14 DAY TRIAL // Named after a mythical Phoenician noblewoman, Jupiter's sixth moon, Europa, may be among the safest bets in the solar system, in terms of having the ability to sustain life as we know it, astronomers have recently announced. In the investigations, the experts determined that the massive ocean of liquid water that was flowing underneath the moon's crust might have sufficient amounts of oxygen to allow for the basic processes related to primordial life to take place, Space reports.
In spite of promising results obtained through observations of other celestial bodies in the solar system, such as the moon Enceladus, Europa has always remained the best bet for finding life on another celestial body except the Earth. Its ocean is estimated to flow several miles beneath its crust, but scientists argue that it may be sufficiently developed to allow for basic microorganisms to exist.

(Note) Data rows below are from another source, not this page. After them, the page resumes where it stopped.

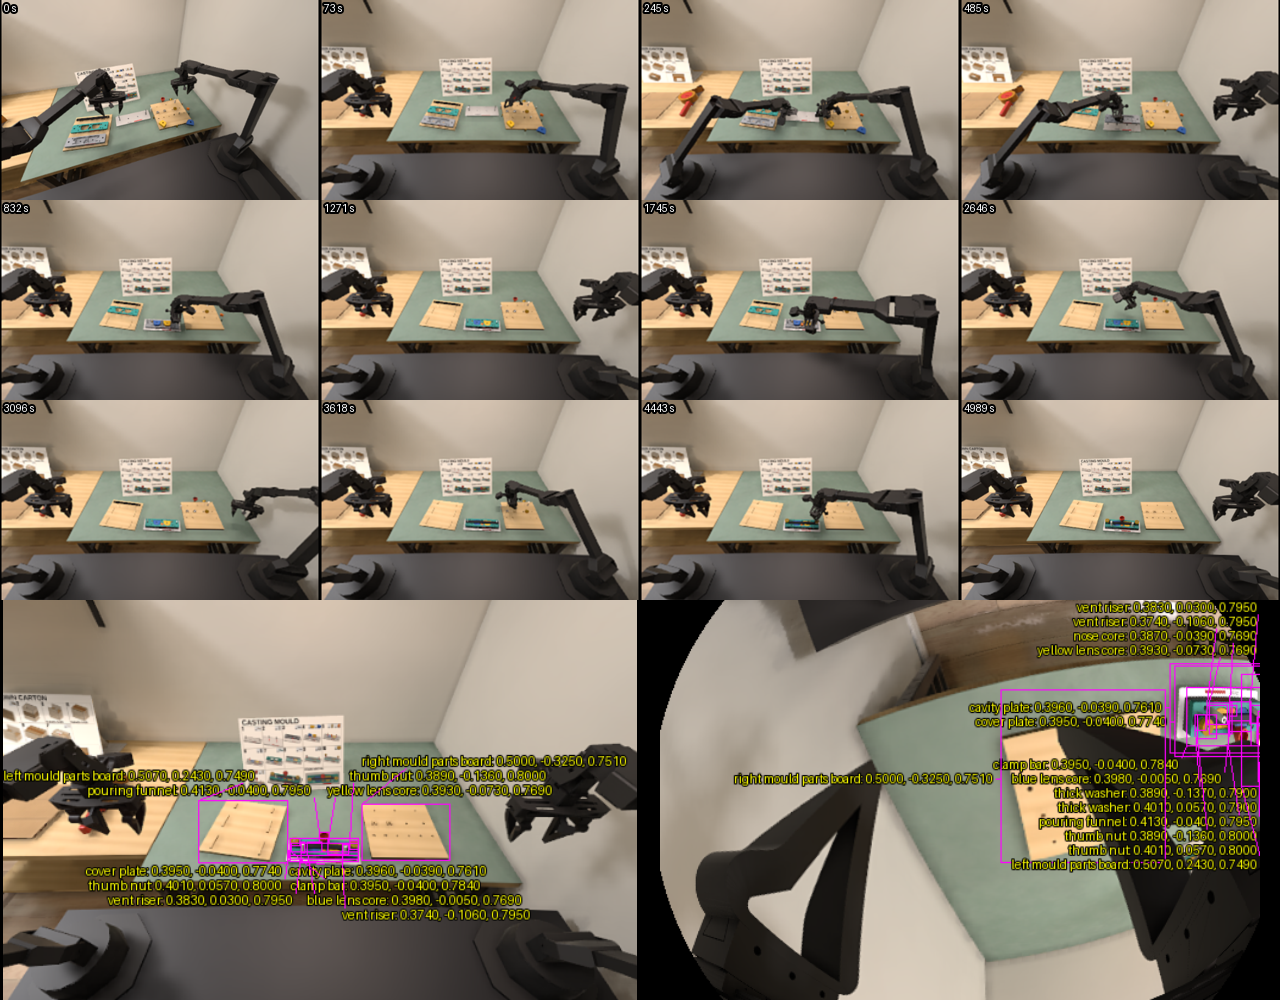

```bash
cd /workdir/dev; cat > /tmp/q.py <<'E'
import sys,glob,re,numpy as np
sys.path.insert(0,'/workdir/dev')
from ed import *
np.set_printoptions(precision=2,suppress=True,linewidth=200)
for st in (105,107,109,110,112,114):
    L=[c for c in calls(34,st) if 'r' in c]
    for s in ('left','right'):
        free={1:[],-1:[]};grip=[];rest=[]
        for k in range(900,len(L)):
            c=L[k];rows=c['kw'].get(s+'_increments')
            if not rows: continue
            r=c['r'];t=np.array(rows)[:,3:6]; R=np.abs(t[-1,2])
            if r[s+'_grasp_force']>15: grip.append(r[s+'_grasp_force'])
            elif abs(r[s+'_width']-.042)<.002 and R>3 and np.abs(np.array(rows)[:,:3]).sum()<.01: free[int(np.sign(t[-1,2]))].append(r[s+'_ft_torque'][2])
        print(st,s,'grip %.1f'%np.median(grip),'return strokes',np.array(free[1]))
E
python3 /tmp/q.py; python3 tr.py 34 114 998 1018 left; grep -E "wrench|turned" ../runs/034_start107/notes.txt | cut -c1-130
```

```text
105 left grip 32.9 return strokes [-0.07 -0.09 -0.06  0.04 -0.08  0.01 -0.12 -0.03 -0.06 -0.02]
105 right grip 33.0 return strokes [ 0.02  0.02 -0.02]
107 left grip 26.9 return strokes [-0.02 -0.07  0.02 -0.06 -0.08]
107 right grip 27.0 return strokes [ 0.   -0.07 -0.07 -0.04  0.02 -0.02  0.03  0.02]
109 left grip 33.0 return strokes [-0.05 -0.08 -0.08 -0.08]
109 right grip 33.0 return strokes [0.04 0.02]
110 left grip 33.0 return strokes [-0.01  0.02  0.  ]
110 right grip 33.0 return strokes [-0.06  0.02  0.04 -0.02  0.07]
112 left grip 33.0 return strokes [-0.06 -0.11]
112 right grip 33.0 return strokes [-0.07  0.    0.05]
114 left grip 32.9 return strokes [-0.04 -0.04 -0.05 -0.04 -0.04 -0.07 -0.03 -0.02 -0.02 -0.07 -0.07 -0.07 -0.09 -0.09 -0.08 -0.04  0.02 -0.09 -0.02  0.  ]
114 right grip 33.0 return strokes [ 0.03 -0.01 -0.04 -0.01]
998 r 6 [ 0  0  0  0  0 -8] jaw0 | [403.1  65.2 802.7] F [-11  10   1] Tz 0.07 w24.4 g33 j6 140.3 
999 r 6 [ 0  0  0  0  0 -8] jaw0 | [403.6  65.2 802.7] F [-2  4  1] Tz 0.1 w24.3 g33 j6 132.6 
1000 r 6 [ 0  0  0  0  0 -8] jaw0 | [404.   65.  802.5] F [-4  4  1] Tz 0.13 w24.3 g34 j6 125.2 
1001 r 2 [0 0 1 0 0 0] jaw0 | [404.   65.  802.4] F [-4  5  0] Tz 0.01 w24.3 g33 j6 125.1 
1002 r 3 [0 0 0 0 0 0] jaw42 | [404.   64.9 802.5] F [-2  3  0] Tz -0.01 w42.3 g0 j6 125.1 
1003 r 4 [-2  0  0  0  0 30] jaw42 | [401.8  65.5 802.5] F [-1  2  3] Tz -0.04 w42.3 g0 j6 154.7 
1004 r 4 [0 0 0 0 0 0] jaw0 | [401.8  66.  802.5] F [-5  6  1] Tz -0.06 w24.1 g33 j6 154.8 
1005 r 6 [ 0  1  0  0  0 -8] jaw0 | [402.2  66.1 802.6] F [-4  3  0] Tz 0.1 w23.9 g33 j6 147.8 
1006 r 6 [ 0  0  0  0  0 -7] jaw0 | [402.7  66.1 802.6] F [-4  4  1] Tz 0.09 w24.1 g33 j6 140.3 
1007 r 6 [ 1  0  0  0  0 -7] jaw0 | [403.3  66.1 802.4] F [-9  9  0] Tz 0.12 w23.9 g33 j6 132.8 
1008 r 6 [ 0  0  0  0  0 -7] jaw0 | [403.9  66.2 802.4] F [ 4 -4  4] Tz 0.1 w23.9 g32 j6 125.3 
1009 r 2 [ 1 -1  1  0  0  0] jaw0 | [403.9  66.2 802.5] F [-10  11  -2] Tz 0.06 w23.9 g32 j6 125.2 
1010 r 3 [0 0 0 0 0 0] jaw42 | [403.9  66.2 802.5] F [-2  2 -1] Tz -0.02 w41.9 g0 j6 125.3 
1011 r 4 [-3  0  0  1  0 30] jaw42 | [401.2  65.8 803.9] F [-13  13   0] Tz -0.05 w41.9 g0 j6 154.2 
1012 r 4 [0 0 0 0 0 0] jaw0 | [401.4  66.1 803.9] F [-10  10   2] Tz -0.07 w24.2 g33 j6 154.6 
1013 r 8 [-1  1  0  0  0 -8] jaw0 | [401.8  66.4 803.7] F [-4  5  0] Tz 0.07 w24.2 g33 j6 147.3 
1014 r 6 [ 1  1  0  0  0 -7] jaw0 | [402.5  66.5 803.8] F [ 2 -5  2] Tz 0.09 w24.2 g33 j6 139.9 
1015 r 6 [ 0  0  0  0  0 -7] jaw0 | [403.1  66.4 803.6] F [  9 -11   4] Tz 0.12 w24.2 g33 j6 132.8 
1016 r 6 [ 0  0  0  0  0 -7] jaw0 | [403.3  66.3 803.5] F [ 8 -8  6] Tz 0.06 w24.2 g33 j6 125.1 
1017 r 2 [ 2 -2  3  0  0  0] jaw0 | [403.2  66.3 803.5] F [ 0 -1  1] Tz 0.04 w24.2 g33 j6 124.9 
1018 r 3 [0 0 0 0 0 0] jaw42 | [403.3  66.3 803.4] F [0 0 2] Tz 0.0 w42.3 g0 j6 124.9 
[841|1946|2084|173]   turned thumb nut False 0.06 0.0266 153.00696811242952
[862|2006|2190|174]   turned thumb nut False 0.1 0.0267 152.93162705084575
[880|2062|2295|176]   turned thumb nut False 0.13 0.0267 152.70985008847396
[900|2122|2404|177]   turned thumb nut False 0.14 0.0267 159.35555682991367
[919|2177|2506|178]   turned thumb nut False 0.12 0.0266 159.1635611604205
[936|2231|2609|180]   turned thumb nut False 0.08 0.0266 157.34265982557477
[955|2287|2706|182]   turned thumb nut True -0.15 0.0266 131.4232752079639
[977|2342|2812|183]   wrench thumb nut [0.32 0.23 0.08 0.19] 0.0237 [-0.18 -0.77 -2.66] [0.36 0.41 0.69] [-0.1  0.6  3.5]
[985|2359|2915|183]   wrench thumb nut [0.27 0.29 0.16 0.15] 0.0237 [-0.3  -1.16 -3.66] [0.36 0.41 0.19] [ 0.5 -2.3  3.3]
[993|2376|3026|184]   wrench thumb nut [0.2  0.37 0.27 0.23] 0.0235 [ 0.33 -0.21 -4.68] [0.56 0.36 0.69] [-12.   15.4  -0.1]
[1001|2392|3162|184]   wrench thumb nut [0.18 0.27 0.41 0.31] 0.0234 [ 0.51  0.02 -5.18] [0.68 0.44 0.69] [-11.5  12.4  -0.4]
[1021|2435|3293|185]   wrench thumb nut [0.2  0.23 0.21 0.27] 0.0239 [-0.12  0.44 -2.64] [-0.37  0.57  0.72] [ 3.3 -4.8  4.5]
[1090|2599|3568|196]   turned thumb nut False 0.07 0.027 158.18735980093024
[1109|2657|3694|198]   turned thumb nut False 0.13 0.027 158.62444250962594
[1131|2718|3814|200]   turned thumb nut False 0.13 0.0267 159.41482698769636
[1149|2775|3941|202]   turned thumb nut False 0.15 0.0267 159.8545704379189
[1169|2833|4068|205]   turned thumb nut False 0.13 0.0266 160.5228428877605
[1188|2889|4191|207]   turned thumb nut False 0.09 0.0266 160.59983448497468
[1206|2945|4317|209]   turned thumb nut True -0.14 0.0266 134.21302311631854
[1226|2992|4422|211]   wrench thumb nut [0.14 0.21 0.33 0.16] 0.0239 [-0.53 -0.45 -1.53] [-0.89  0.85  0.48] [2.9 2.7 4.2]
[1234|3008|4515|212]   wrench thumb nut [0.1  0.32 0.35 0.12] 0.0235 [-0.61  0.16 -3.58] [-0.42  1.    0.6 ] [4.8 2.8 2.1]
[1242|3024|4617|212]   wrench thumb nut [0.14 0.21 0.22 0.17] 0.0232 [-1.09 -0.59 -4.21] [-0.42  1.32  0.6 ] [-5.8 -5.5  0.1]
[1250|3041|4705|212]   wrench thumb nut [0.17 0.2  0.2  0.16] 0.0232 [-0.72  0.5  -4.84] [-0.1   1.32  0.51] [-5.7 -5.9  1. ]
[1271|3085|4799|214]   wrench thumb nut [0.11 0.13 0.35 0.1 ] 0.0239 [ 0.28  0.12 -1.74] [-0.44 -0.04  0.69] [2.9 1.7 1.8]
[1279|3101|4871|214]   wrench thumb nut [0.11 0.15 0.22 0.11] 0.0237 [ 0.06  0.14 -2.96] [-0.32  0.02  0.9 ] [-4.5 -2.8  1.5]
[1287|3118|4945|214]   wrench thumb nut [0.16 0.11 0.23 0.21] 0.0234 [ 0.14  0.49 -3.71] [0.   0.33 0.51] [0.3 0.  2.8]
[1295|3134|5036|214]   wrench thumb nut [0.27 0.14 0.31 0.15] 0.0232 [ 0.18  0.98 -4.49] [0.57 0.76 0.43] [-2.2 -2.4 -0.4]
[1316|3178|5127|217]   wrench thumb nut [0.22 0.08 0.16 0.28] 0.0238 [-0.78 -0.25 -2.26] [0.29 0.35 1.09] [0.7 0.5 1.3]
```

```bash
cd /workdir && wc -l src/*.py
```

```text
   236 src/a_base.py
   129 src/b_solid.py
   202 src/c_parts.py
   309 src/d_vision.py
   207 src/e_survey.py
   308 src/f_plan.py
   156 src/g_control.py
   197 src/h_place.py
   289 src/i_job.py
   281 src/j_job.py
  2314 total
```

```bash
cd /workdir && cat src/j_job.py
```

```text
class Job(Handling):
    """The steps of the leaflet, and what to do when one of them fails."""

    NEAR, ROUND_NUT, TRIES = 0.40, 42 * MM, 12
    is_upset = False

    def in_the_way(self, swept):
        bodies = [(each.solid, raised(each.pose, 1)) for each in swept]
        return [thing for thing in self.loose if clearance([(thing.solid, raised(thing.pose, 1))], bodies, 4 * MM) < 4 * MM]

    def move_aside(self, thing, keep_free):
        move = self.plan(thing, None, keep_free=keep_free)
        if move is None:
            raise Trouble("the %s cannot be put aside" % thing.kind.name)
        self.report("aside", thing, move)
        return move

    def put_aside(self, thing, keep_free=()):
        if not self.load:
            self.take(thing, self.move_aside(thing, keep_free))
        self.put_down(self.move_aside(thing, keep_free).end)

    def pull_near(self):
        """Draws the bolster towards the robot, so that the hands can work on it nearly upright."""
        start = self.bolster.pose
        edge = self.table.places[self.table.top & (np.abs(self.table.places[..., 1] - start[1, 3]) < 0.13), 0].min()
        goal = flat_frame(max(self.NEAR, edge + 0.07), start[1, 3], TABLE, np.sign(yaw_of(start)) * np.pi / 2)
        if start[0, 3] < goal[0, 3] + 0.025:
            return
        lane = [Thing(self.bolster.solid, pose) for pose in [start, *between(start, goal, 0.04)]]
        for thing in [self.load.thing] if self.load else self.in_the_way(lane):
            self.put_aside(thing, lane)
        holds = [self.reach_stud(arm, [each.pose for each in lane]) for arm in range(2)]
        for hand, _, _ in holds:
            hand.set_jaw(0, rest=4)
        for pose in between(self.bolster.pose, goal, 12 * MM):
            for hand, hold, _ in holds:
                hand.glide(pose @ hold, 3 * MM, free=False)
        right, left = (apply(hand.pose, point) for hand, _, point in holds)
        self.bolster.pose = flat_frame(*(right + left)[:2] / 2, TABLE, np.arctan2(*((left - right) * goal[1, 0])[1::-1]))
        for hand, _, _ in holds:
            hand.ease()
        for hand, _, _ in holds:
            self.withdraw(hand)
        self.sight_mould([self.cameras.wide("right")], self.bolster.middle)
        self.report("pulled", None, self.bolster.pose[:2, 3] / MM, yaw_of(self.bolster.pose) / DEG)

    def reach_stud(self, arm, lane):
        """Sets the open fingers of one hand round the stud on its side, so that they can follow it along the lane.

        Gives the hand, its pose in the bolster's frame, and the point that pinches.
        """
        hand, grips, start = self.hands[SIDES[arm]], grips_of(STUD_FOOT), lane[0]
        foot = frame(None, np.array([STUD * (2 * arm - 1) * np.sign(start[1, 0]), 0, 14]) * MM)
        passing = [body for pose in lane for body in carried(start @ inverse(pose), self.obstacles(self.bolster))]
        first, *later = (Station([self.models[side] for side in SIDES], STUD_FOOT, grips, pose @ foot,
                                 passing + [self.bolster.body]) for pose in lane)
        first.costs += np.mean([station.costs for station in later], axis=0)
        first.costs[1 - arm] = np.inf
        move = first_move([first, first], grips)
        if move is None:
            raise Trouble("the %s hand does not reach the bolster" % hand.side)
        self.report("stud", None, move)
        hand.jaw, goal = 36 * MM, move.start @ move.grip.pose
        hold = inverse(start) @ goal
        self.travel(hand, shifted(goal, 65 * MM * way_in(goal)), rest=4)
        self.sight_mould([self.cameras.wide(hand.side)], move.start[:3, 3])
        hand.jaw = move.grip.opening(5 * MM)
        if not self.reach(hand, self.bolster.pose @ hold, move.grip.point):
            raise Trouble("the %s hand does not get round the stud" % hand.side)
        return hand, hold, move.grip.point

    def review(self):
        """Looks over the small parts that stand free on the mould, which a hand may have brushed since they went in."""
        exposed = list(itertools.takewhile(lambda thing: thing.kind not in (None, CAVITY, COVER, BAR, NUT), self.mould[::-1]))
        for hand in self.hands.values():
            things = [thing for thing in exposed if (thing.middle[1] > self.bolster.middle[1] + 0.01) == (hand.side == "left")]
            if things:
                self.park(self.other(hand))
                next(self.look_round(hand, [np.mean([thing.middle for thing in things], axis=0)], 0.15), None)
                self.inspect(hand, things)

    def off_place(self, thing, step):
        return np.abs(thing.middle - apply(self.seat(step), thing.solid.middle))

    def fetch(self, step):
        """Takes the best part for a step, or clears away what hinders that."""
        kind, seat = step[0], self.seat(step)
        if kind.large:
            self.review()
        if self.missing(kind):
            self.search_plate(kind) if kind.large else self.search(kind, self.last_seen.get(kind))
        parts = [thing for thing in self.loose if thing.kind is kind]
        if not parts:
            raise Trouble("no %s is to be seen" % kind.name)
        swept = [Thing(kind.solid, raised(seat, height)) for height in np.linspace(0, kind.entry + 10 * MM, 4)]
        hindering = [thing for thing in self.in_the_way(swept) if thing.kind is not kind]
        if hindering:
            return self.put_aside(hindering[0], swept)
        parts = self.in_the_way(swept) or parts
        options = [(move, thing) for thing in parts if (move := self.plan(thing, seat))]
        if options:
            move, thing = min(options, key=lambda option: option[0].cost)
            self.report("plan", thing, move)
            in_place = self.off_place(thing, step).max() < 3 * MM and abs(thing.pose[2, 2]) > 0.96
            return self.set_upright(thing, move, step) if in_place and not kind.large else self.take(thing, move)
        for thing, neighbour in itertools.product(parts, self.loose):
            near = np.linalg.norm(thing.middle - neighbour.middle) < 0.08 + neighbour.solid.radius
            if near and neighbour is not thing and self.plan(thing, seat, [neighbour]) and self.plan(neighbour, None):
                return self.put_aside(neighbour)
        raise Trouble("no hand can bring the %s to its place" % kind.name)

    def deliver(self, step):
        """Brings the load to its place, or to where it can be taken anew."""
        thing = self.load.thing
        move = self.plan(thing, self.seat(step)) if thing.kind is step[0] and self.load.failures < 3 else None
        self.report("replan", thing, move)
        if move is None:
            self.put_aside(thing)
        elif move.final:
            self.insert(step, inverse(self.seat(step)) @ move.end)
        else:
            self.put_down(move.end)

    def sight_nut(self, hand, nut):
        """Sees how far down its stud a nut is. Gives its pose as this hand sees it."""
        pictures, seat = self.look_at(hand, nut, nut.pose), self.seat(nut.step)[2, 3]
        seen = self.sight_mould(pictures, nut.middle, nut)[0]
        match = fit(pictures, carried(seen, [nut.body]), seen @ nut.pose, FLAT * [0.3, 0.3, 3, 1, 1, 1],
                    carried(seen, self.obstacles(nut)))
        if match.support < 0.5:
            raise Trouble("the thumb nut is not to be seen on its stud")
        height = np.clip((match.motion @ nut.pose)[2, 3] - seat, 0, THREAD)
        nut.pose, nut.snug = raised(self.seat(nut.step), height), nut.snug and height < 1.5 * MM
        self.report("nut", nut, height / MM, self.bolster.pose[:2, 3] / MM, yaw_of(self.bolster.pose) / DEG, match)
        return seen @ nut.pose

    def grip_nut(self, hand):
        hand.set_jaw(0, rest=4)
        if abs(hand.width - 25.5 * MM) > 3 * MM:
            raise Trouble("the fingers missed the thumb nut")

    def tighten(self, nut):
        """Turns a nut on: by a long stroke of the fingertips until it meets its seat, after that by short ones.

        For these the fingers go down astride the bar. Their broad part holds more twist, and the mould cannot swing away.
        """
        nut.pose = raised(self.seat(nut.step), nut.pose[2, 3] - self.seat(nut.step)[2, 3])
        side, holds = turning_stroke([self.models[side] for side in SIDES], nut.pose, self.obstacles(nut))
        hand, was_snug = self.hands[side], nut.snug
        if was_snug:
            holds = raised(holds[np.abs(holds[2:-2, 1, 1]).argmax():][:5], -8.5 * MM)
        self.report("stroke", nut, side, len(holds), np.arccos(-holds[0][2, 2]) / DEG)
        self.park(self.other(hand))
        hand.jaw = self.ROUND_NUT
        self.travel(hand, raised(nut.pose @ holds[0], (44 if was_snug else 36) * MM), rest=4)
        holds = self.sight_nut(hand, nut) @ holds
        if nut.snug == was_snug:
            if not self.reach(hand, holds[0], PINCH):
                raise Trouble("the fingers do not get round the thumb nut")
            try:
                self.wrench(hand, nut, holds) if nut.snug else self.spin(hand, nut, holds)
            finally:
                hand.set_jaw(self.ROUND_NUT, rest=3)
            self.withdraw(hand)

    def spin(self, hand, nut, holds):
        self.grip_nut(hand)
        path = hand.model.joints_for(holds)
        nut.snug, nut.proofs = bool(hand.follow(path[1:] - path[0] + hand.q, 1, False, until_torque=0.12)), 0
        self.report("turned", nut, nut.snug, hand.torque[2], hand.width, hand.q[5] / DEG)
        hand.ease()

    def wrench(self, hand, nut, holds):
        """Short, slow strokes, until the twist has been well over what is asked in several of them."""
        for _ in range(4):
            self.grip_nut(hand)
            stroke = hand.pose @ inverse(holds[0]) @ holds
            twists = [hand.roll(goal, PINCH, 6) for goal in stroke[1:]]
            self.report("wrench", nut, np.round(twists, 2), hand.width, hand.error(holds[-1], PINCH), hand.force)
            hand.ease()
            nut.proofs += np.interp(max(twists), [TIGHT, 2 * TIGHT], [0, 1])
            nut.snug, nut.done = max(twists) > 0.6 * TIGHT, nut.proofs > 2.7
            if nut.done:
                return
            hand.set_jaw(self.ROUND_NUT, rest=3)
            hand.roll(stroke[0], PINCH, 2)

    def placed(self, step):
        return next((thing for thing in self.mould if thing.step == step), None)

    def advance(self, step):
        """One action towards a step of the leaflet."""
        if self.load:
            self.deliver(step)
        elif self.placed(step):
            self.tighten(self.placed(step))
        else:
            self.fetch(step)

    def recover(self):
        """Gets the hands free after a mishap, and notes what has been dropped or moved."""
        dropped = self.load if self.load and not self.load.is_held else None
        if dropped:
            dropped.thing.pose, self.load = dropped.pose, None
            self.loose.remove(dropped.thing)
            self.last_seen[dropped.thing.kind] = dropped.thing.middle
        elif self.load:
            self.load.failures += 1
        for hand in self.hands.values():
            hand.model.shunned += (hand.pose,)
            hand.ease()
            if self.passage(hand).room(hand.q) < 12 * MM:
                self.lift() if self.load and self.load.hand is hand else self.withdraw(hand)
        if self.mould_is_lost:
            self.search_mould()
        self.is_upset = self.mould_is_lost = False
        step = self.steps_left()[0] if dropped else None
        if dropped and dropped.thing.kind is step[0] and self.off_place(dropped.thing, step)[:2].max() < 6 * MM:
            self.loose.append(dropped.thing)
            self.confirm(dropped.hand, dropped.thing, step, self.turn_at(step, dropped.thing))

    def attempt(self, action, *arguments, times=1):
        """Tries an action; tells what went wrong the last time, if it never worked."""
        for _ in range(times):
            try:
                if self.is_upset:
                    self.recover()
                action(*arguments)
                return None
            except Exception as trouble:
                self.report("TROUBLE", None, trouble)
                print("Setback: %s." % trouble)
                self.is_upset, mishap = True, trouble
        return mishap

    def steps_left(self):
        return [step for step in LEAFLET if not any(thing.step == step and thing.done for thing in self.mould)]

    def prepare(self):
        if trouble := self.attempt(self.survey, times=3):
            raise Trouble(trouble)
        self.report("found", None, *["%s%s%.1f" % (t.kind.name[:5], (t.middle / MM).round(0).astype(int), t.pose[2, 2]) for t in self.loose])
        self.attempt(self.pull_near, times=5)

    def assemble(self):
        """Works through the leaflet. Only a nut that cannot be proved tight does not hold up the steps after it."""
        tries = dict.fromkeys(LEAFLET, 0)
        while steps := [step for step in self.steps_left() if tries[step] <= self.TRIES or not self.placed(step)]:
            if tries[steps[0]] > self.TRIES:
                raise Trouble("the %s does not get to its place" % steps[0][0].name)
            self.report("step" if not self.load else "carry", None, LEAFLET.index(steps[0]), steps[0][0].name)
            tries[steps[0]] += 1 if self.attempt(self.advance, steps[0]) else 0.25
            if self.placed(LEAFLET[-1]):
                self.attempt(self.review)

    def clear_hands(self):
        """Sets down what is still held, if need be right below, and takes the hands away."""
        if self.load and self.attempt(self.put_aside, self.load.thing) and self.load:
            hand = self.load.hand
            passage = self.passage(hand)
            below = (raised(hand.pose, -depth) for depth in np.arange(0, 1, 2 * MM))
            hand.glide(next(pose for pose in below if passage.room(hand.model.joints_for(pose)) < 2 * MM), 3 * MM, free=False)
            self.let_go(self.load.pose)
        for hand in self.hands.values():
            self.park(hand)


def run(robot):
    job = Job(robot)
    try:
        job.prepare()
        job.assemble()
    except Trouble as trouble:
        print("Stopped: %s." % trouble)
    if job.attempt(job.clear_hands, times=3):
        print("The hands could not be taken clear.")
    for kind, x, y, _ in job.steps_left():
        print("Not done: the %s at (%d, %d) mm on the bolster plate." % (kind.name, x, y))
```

Naturally, organisms powered by exotic chemical reactions involving sulfur and methane are possible, but highly unlikely.
Because the moon is completely covered in oceans, its volume of water may, in fact, be twice as large as that of all our planet's oceans combined. It may be that oxygen forms underground due to large-scale interactions between the water molecules and high-energy photons emanating from the Sun. Ensuing chemical reactions could result in other types of elementary particles and in oxygen, planetary scientists believe. Another peculiarity that Europa has is the fact that its surface is only 50 million years old, which is very little by geological standards. The surface is also in a constant state of renewal.
University of Arizona in Tucson (UAT) expert Richard Greenberg spent a large amount of time studying the surface of Jupiter's satellite, in an attempt to determine whether oxygen indeed existed and in what concentrations. Using estimative models, he determined that the rate of oxygenation in Europa's underground could exceed that of the Earth's waters within only a few million years, He also determined that oxygen concentrations might already be sufficiently large to allow for the existence of more complex lifeforms than bacteria.